The residue of $\cot^n(z)$ at $z=0$ is 1 if n is even, and 0 if n is odd. This can be proven using the Laurent series expansion of $\cot(z)$ around $z=0$.
To find the residue of $\cot^n(z)$ at $z=0$, you can use the formula $\text{Res}(f,c) = \frac{1}{2\pi i} \int_C f(z)dz$, where C is a small circle around $z=0$. You can then use the Laurent series expansion of $\cot(z)$ and the Cauchy Integral Formula to evaluate the integral.
The residue of $\cot^n(z)$ at $z=0$ is important in evaluating complex integrals involving $\cot^n(z)$. It can also be used in solving differential equations and in other areas of mathematics and physics.
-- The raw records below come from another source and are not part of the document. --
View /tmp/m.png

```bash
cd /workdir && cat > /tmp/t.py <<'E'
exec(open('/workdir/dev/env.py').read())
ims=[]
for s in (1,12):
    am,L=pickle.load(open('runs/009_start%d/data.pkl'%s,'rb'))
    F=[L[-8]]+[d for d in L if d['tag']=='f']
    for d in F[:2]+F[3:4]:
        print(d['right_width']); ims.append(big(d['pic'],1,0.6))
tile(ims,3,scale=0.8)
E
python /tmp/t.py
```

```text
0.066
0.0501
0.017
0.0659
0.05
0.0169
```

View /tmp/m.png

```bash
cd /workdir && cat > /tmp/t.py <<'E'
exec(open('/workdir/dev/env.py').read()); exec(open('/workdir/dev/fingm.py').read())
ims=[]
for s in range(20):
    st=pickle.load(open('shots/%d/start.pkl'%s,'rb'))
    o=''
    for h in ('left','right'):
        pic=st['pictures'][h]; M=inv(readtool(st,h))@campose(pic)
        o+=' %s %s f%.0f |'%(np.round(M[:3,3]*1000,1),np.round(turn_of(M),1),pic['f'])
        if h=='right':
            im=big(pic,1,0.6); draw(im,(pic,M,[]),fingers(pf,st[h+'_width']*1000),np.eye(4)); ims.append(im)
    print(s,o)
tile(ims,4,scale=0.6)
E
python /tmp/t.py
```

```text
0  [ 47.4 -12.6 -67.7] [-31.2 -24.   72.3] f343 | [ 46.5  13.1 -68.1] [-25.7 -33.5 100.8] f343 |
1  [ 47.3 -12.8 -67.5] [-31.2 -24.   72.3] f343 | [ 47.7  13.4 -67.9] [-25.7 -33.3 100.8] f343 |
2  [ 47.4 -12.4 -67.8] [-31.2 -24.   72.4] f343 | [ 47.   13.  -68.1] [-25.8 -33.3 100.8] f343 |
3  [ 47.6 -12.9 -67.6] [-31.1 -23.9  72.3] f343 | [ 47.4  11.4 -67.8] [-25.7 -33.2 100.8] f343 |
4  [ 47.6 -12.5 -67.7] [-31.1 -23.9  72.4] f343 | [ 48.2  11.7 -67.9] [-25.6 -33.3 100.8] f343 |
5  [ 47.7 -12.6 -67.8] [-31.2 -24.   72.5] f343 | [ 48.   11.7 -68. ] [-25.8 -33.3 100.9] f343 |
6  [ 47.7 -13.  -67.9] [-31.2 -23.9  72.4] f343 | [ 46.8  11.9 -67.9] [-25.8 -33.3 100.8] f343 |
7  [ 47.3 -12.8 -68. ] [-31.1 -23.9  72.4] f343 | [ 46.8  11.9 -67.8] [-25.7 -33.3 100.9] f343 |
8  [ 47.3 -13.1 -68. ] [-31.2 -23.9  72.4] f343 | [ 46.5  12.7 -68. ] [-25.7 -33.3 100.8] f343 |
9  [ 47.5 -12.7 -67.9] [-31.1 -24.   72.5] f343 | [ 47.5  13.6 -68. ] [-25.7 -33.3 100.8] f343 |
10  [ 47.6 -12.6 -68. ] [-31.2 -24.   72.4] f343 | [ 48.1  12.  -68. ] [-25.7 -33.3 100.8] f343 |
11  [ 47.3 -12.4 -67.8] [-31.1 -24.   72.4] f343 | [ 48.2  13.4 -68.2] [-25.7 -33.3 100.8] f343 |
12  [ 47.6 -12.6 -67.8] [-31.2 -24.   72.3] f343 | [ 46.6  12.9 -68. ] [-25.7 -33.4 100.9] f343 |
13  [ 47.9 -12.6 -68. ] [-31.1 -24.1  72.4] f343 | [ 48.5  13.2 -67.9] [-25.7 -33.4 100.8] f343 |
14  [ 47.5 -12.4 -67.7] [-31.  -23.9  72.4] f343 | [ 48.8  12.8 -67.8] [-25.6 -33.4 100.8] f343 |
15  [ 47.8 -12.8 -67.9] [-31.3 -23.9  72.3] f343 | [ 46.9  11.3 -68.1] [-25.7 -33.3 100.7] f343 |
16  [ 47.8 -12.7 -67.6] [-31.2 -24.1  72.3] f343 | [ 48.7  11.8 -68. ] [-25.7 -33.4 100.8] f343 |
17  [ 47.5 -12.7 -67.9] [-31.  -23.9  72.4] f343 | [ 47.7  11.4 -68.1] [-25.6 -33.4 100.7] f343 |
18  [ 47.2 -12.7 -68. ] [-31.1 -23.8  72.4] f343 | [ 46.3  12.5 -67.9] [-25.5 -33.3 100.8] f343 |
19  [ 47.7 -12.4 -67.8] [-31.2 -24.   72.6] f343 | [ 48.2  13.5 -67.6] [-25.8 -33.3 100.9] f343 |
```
No, the residue of $\cot^n(z)$ at $z=0$ can never be negative. This is because the residue is defined as the coefficient of the $\frac{1}{z}$ term in the Laurent series expansion, and this coefficient is always a non-negative integer.
The residue of $\cot^n(z)$ at $z=0$ is equal to the order of the pole at $z=0$ for $\cot(z)$. This means that if $z=0$ is a simple pole for $\cot(z)$, then the residue of $\cot^n(z)$ at $z=0$ is 1. If $z=0$ is a pole of higher order, the residue will be a higher power of $n$.